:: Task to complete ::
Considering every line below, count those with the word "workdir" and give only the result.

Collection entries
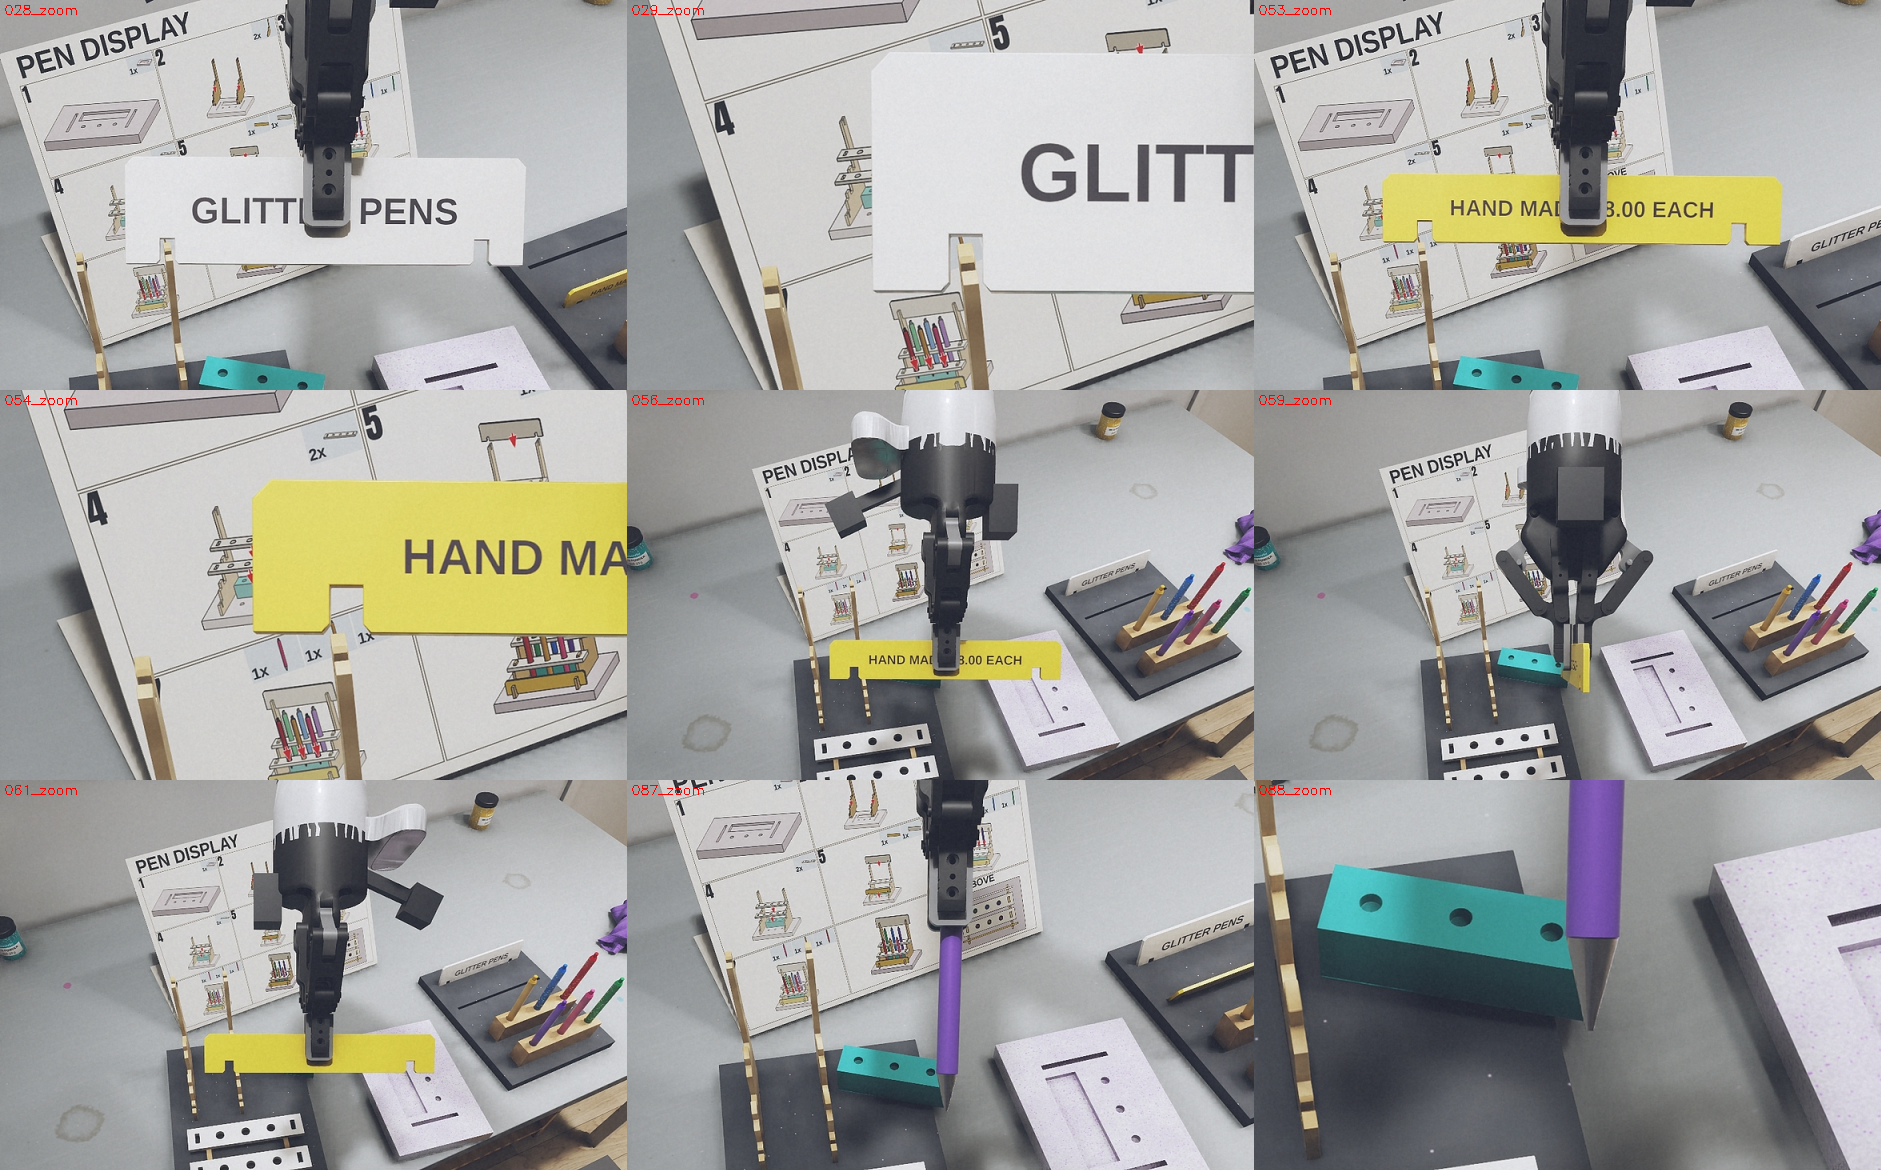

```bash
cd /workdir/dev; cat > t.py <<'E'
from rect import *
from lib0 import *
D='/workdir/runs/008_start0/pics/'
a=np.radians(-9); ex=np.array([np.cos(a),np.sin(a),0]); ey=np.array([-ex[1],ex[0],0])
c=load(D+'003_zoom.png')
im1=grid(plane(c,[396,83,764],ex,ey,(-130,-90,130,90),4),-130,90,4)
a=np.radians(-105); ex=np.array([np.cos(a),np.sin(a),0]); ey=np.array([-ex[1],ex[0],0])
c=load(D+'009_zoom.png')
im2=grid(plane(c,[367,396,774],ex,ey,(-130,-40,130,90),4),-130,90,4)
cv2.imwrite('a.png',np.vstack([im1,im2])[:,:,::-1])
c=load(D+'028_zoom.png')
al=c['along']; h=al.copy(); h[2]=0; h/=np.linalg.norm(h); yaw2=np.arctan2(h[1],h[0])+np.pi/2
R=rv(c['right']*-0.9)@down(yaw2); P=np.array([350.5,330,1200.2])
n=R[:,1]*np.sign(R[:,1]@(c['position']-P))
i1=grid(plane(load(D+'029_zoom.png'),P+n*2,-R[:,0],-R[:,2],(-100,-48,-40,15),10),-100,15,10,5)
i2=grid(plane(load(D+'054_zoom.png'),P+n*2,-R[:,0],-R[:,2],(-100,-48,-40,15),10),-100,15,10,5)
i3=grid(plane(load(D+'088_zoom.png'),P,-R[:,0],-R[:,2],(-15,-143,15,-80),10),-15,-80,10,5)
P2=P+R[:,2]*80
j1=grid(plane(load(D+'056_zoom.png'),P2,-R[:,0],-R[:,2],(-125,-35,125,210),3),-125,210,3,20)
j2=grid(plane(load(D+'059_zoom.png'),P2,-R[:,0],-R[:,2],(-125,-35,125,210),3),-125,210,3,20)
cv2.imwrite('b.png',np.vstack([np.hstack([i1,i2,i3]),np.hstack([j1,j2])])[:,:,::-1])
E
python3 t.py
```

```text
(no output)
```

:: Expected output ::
2